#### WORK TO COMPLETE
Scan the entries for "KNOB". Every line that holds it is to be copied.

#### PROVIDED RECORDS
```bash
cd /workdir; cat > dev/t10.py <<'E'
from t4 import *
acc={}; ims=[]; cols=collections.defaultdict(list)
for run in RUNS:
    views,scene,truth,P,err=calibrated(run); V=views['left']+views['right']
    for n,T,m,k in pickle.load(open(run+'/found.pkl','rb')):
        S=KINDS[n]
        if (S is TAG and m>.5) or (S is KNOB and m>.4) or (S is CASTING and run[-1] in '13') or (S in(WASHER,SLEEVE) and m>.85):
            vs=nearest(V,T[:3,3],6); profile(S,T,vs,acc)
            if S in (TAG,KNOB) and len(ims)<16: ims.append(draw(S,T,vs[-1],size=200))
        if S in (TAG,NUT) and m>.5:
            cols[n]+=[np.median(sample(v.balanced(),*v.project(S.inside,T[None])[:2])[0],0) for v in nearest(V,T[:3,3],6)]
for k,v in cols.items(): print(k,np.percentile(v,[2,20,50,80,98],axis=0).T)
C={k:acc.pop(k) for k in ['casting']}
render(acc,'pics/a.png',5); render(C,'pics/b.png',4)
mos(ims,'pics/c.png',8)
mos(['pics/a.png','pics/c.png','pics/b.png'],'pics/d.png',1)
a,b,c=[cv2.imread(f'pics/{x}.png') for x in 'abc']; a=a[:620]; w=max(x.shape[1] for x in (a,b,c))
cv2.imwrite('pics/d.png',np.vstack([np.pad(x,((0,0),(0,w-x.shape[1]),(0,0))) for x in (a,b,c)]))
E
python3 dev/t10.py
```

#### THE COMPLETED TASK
        if (S is TAG and m>.5) or (S is KNOB and m>.4) or (S is CASTING and run[-1] in '13') or (S in(WASHER,SLEEVE) and m>.85):
            if S in (TAG,KNOB) and len(ims)<16: ims.append(draw(S,T,vs[-1],size=200))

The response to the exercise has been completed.